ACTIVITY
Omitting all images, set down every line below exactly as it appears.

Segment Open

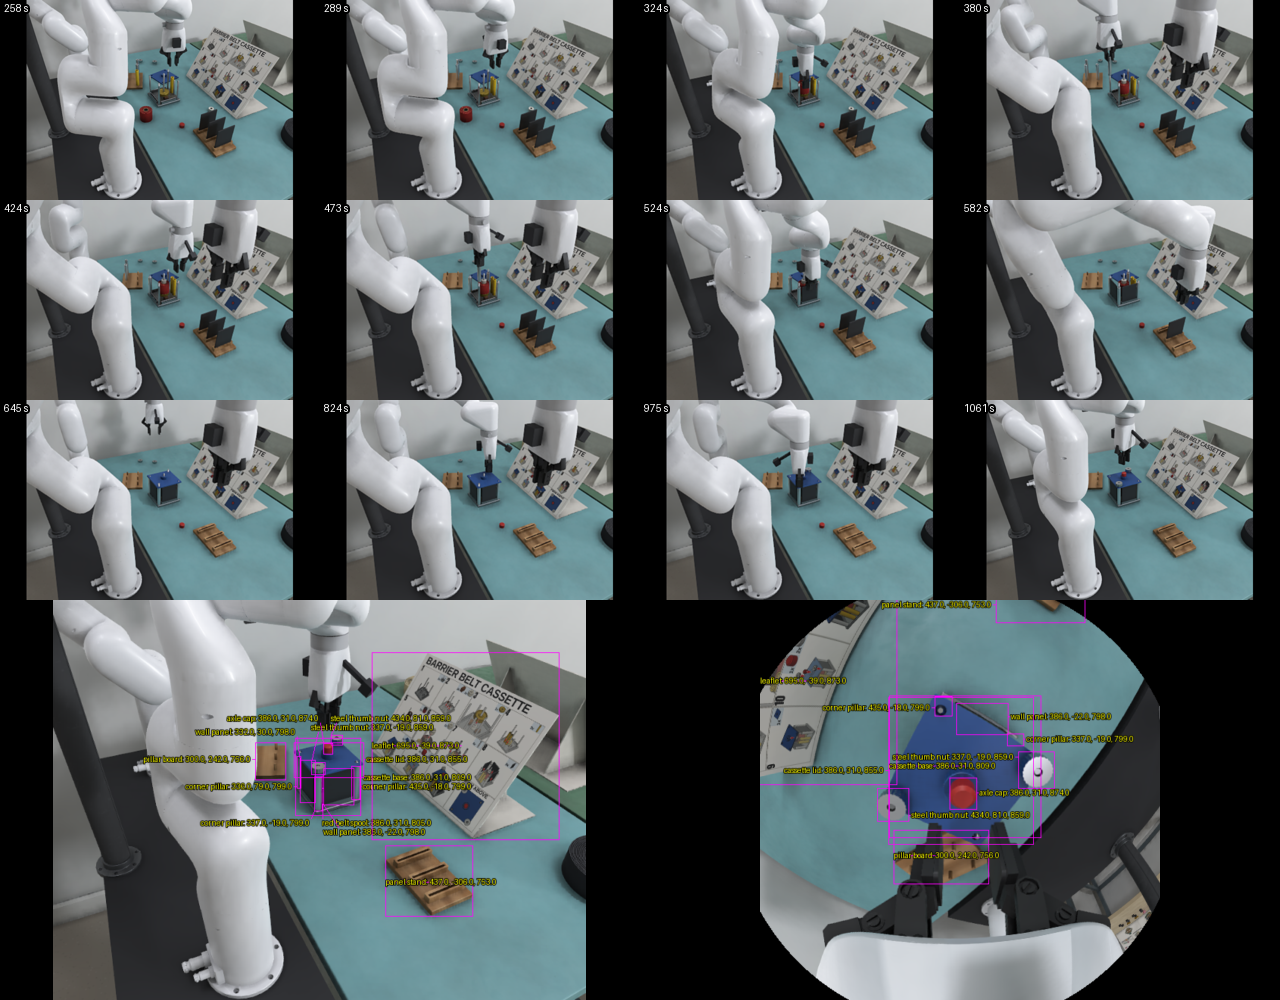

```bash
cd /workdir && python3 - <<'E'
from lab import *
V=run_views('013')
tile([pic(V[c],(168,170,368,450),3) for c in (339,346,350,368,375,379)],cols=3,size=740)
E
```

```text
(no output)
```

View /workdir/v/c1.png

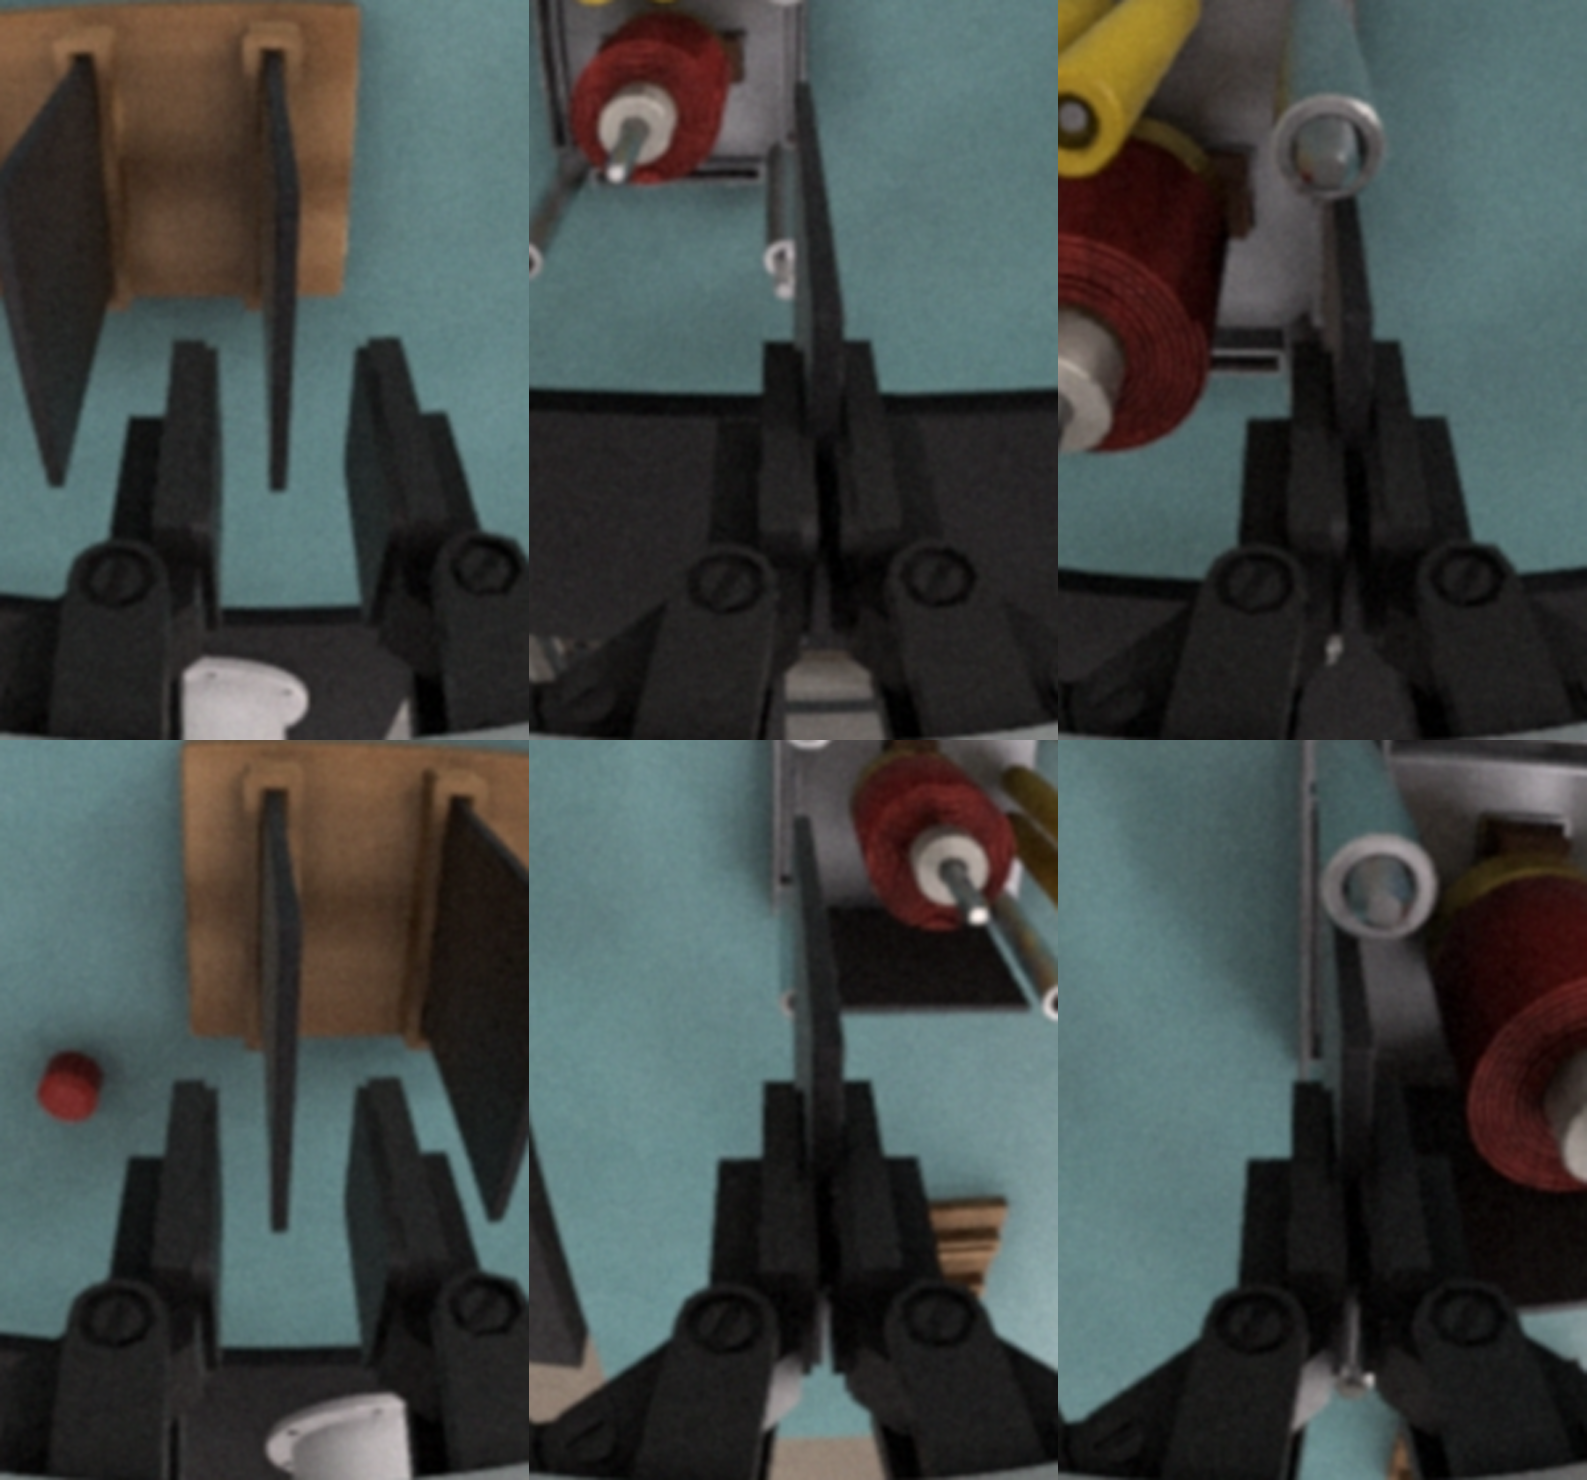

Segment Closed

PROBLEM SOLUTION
```bash
cd /workdir && python3 - <<'E'
from lab import *
V=run_views('013')
tile([pic(V[c],(168,170,368,450),3) for c in (339,346,350,368,375,379)],cols=3,size=740)
E
```

```text
(no output)
```

View /workdir/v/c1.png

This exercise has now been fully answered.